I have Deepstream-5.0 docker instance with, docker run --gpus all -it --rm -v /tmp/.X11-unix:/tmp/.X11-unix -e DISPLAY=$DISPLAY -w /opt/nvidia/deepstream/deepstream-5.0/ nvcr.io/nvidia/deepstream:5.0.1-20.09-triton
And when i tried to integrate my YOLO tensorrt engine file with deepstream, i am getting the following error,
** ERROR: <main:655>: Failed to set pipeline to PAUSED
Quitting
App run failed
I am attaching the config files below.
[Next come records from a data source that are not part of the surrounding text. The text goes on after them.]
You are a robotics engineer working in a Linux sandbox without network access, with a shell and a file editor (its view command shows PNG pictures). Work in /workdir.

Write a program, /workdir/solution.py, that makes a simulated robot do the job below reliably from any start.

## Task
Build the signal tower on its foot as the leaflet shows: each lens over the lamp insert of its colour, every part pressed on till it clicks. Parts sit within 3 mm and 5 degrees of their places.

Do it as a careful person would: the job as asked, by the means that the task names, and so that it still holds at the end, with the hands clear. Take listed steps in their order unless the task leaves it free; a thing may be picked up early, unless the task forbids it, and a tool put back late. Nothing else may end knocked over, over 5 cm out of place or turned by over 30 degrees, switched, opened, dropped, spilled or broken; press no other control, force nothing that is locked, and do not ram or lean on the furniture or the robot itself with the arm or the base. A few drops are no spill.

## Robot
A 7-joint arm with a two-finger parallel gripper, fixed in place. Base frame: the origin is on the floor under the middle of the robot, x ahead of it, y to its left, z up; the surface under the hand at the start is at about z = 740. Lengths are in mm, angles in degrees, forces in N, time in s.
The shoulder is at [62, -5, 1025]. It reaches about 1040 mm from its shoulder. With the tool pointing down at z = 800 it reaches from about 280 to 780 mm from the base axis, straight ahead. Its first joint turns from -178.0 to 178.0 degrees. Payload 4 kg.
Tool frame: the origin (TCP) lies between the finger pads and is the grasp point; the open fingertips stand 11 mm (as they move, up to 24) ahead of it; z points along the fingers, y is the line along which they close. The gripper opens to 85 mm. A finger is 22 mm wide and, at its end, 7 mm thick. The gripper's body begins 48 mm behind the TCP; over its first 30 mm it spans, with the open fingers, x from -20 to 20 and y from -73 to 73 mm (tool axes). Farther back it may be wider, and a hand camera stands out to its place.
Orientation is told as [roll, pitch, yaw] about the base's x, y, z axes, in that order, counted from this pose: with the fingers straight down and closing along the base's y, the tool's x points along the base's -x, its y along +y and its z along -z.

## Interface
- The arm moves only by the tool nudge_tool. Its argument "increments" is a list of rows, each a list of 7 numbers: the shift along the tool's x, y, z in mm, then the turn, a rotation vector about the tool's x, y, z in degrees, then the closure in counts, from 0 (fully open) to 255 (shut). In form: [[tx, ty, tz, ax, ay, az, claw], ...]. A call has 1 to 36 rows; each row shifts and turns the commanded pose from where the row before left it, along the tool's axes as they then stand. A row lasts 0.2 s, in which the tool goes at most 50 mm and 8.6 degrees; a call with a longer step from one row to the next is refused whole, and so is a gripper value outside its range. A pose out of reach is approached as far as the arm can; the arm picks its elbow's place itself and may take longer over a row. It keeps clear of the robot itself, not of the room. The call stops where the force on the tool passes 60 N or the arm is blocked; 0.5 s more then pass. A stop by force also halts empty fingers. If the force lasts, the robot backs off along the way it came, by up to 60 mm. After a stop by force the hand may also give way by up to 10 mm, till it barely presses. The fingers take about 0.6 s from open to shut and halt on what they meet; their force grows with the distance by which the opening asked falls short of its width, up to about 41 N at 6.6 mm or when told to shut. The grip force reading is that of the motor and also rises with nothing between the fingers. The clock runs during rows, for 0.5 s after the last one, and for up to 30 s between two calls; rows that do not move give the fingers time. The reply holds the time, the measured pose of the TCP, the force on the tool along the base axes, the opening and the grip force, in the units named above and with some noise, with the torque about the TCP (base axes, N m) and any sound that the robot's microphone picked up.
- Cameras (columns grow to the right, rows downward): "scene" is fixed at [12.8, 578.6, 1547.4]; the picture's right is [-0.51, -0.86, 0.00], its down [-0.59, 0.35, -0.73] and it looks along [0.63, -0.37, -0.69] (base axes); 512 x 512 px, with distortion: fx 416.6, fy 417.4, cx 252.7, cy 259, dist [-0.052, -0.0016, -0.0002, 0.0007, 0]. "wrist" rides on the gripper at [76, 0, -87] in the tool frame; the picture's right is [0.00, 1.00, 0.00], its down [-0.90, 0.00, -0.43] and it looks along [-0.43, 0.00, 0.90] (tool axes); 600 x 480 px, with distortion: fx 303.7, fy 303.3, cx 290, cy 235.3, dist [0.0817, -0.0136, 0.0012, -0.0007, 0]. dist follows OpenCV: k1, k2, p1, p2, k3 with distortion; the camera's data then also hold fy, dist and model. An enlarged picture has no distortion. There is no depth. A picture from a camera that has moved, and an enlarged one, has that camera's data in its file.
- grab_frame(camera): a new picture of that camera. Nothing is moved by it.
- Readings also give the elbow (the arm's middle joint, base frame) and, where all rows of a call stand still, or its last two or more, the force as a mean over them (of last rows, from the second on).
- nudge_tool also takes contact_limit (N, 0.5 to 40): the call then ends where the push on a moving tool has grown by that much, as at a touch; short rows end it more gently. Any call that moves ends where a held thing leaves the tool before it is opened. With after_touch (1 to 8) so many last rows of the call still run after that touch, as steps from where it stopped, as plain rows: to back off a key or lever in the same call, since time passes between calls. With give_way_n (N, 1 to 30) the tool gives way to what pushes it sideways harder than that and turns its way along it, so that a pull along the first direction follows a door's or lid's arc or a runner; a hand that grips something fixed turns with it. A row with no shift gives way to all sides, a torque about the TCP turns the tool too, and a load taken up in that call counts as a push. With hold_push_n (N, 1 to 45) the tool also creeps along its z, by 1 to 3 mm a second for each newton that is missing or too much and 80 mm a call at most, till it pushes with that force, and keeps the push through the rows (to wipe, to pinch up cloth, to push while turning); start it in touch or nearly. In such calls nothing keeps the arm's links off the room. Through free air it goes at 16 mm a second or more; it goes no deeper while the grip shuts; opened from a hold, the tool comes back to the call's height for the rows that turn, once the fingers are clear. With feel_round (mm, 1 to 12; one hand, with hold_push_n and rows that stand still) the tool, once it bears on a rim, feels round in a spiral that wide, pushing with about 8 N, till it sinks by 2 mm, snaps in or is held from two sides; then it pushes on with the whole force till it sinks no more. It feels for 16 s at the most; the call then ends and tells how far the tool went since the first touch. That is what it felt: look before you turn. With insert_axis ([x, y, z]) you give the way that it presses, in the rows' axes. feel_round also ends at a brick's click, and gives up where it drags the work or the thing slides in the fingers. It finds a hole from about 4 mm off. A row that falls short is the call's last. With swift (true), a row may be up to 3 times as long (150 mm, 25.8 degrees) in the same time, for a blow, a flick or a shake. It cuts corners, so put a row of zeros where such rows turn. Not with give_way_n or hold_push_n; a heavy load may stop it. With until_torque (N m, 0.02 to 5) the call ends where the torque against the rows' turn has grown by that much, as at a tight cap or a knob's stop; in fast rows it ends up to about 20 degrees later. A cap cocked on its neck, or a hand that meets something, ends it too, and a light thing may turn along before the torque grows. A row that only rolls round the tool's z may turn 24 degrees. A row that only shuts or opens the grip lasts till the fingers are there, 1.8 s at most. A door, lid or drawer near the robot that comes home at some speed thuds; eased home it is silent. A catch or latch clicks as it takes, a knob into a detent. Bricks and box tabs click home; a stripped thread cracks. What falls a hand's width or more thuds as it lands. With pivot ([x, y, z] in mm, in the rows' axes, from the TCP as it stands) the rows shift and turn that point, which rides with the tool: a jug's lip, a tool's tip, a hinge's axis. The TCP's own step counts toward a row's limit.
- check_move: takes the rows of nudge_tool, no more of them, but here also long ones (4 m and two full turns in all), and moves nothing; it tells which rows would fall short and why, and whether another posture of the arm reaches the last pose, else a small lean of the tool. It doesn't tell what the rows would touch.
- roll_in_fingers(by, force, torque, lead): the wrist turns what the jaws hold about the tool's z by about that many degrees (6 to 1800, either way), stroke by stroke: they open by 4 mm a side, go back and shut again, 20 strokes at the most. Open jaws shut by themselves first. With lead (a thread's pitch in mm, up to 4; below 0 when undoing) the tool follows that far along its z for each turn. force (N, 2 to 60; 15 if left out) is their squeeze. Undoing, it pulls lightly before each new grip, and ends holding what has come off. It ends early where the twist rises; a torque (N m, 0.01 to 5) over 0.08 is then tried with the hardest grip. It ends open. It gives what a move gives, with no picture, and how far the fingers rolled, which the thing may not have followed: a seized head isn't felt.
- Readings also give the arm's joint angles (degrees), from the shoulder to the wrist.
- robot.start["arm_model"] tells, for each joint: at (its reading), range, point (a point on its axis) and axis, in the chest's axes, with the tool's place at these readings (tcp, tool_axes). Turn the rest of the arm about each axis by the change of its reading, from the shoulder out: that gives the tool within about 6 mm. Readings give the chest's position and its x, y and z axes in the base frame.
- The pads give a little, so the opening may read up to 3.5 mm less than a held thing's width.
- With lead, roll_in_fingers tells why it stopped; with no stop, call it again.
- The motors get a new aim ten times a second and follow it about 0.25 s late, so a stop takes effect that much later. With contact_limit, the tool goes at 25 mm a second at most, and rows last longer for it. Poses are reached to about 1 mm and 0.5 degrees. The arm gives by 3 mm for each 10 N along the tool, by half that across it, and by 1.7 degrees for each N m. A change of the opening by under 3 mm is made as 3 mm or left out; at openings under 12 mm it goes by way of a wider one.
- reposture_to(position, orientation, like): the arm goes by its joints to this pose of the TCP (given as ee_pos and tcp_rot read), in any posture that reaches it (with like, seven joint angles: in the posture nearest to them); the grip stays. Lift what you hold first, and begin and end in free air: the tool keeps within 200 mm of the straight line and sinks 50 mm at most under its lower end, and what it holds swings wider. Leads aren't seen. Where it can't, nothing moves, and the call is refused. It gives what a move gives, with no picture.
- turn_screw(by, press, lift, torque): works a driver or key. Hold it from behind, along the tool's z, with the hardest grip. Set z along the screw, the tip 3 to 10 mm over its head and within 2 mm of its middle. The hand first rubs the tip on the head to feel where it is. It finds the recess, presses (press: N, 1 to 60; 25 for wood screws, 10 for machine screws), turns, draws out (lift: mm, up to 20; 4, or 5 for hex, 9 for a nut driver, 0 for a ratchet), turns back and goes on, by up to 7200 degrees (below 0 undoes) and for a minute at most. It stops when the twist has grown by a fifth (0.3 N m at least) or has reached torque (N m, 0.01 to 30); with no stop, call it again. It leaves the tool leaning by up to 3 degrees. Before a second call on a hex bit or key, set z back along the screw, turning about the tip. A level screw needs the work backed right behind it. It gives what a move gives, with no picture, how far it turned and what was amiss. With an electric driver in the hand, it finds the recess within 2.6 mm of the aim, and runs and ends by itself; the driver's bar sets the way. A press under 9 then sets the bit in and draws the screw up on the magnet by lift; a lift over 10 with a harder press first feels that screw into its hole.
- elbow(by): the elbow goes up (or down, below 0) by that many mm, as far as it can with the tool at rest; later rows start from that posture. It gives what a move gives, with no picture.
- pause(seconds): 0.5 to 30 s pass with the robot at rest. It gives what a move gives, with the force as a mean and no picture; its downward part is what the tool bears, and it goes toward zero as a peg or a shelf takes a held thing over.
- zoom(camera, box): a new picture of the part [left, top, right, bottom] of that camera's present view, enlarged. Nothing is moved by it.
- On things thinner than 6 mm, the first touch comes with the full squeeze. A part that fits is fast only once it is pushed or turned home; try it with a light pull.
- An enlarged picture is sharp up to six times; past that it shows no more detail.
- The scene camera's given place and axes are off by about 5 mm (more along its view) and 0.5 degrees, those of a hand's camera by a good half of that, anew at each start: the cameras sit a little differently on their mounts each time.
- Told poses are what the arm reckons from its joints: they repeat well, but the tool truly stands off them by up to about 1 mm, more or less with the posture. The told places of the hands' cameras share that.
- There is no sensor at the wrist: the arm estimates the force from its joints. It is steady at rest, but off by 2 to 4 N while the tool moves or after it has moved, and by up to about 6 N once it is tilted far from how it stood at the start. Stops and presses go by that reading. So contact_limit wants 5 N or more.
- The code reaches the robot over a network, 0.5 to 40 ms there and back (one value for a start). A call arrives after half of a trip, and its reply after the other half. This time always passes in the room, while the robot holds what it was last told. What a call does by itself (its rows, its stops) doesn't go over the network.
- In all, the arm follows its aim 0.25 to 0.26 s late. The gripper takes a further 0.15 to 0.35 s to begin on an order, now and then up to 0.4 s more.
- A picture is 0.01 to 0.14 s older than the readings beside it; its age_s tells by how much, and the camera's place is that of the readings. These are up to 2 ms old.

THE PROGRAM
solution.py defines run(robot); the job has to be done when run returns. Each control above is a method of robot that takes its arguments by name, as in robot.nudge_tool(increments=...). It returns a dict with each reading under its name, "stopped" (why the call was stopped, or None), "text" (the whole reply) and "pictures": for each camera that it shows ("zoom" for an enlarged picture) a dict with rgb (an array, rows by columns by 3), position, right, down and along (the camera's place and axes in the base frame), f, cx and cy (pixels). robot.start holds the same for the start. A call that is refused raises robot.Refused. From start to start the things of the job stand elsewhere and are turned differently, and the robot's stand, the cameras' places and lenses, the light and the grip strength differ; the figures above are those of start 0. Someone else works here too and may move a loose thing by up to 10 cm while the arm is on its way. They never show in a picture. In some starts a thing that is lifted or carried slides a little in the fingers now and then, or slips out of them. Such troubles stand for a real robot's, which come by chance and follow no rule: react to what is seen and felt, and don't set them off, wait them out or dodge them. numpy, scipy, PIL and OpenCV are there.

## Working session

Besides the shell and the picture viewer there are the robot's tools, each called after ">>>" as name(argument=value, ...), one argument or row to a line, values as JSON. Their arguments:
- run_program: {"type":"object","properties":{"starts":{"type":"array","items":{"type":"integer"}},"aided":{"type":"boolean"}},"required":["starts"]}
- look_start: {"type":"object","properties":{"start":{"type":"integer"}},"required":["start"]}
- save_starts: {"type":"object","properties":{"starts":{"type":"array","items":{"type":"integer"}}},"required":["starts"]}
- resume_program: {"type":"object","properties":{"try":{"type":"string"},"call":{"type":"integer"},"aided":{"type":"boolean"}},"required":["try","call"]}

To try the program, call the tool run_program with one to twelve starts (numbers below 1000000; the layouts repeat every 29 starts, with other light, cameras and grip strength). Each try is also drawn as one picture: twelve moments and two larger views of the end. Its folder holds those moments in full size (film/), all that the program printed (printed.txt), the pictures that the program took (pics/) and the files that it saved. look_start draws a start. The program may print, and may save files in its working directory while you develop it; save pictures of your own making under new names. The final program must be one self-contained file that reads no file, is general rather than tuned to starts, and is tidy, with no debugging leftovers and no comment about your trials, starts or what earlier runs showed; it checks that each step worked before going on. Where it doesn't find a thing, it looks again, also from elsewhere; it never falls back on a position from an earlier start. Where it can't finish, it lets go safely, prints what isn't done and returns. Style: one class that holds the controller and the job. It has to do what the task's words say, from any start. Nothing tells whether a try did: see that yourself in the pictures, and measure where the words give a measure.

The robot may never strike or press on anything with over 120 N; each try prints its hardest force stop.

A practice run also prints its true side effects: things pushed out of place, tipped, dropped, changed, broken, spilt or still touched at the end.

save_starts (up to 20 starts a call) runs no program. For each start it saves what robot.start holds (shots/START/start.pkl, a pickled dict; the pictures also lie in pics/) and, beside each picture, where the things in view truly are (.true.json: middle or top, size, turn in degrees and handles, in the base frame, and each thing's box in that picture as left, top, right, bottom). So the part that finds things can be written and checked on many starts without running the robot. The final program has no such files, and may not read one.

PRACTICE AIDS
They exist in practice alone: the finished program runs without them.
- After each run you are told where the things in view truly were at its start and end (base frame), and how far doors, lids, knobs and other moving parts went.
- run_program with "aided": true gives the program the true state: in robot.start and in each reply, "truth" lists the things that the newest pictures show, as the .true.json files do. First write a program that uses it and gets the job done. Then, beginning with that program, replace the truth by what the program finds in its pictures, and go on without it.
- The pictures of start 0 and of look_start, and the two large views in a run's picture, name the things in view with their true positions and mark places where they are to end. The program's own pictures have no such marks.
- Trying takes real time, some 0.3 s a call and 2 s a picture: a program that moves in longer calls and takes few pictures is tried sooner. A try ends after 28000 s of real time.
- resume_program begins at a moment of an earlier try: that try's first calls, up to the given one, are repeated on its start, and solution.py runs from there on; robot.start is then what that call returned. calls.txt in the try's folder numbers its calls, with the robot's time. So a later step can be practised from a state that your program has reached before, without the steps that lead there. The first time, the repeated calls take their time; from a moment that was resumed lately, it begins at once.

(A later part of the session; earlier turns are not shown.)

I am running, deepstream-app -c deepstream_app_config_yoloV3.txt inside the docker and seeing the above error…
Hi @jazeel.jk ,
1, Could you share the setup info as other topic does?
2. I tried the docker, comamnd and the files, and then got below failure
# deepstream-app -c deepstream_app_config_yoloV3.txt
2021-01-25 14:21:31.566599: I tensorflow/stream_executor/platform/default/dso_loader.cc:44] Successfully opened dynamic library libcudart.so.10.2
** ERROR: <parse_labels_file:263>: Failed to open label file ‘/root/ds/yolov3_labels.txt’:No such file or directory
** ERROR: <parse_gie:1193>: Failed while parsing label file ‘/root/ds/yolov3_labels.txt’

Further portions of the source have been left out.